Um das wieder zu ändern, werden wir gehörig üben müssen, harte Arbeit, wie bei jedem Entzug!  Flanieren und improvisieren sind dafür gute Methoden. Also einerseits eine kontinuierliche Gewöhnung an das Finden, ohne etwas zu Suchen. Und andererseits etwas tun, etwas entscheiden, über etwas sprechen, ohne über alle relevanten Information zu verfügen. Im Begriff Dilettantismus ist diese Kompetenz genau beschrieben (dazu auch hier im Blog eine ausführliche Beschreibung in einem frühen Beitrag). Zeit und Muse sind wesentliche Voraussetzungen dafür. 

Ich gehe noch einen Schritt weiter. Selbstverständlich ist es eine individuelle Aufgabe, diese Entwicklung anzustoßen, und fortzusetzen. Gleichwohl ist es aber auch Aufgabe der Unternehmen und Organisationen in unserer Gesellschaft, ihre interne Fort- und Weiterbildungen entsprechend neu zu konzipieren. Und wenn sie schon dabei sind, lassen sie sich auch noch von dem Gedanken leiten, das Dogma vom ständigen Wachstum zu durchbrechen. Seit dem Bericht des Club of Rome 1972 ist klar, dass es sich dabei um eine Ressourcen vernichtende Ideologie handelt, die für die  Menschheit fatale Folgen hat. Es ist höchste Zeit, diese Erkenntnisse auf unsere heutige Situation anzuwenden.

Wenn ich in die Welt schaue, bieten sich mir allerdings so viele Anlässe, die Hände überm Kopf zusammen zu schlagen, dass sie beinahe dort angewachsen sind! Denn dass ein Umdenken in diesem Sinne stattgefunden hätte, lässt sich nicht nur nicht beobachten, alles deutet eher darauf hin, dass post-Corona so aussieht wie prä-Corona: Versteinerte Strukturen, erstarrtes Denken, Augen-zu-und-durch, eloquent begründet mit den altbekannten Phrasen, hermetisch abgeschottet gegen all das, was an Reflexionskraft inzwischen sich Bahn gebrochen, und in der Öffentlichkeit eine recht engagierte Diskussion in Gang gesetzt hatte.
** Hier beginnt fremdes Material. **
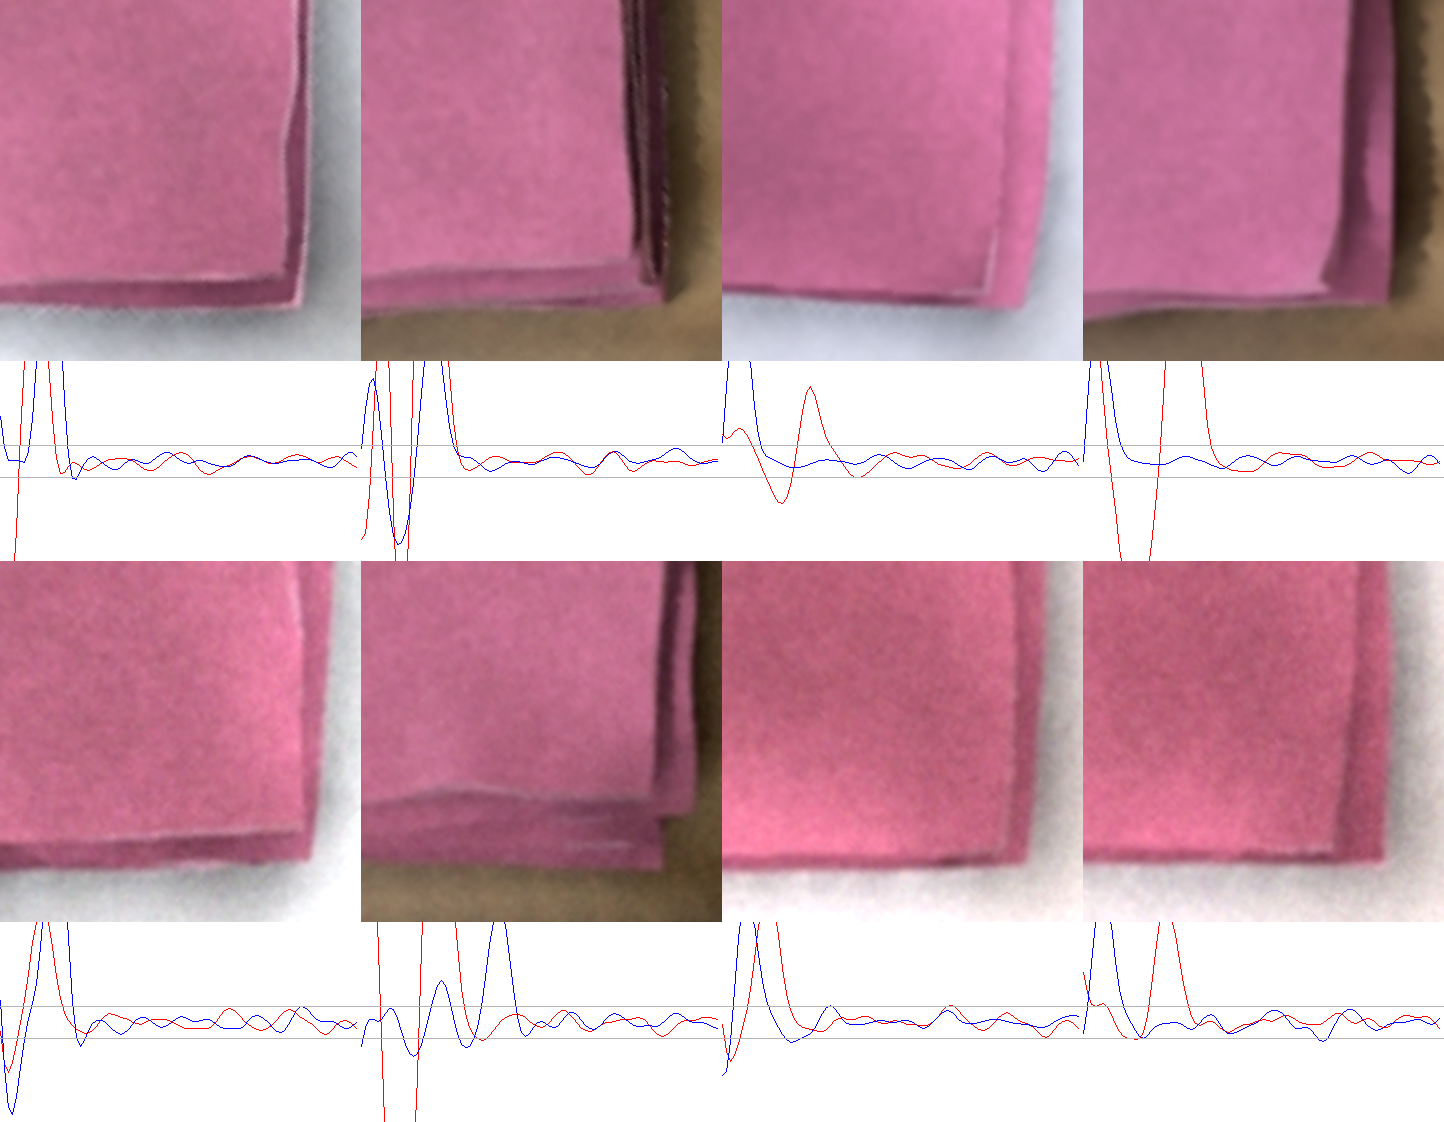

Zweifelsohne bin ich weit davon entfernt, panisch zu werden, oder resigniert alles hinzuschmeissen. Dabei hilft ein Blick in die Lektüre, wie so oft! Bregman und Welzer, beispielsweise, weisen nachdrücklich darauf hin, dass wir in unserer Medienlandschaft leider viel zu wenig darüber erfahren, welche Initiativen sich gegen diesen Rückfall ins fatale Vorher bilden. Und Erfolg haben. Es sind viele gute Menschen mit guten Ansätze dabei, die die Stimmung im Lande wesentlich stärker beeinflussen könnten, wüßte man mehr darüber! Aber es gibt sie! Und gerade dann gilt der alte Spruch von Georg Schramm umso eher, dass denkende Menschen kein Recht auf Resignation hätten. Der Verführbarkeit der Resignation widerstehen heißt das Gebot der Stunde. Und auch wenn Kästner revolutionär-knapp skandiert: „Es gibt nichts Gutes, außer man tut es“, – die Fahnen bleiben im Keller. 

Ergänzende Texte aus brand eins: „Unendliche Weiten“, und aus t3n ein Interview mit Rutger Bregman: „Führung neu denken“. Von ihm auch der Bestseller „Im Grunde gut! Eine neue Geschichte der Menschheit“, Rezension und Interview auf Deutschlandfunk. Beispiele, wie es anderes gehen kann, im Almanach von „Futurzwei – Stiftung Zukunftsfähigkeit“, die Harald Welzer ins Leben gerufen hat, und in der er auch noch mitwirkt, und der Hinweis auf eines seiner Bücher mit dem programmatischen Titel „Alles könnte anderes sein.“ Verschiedene Videos, Interviews, Kommentare auf der Seite der Wochenzeitung „Der Freitag“.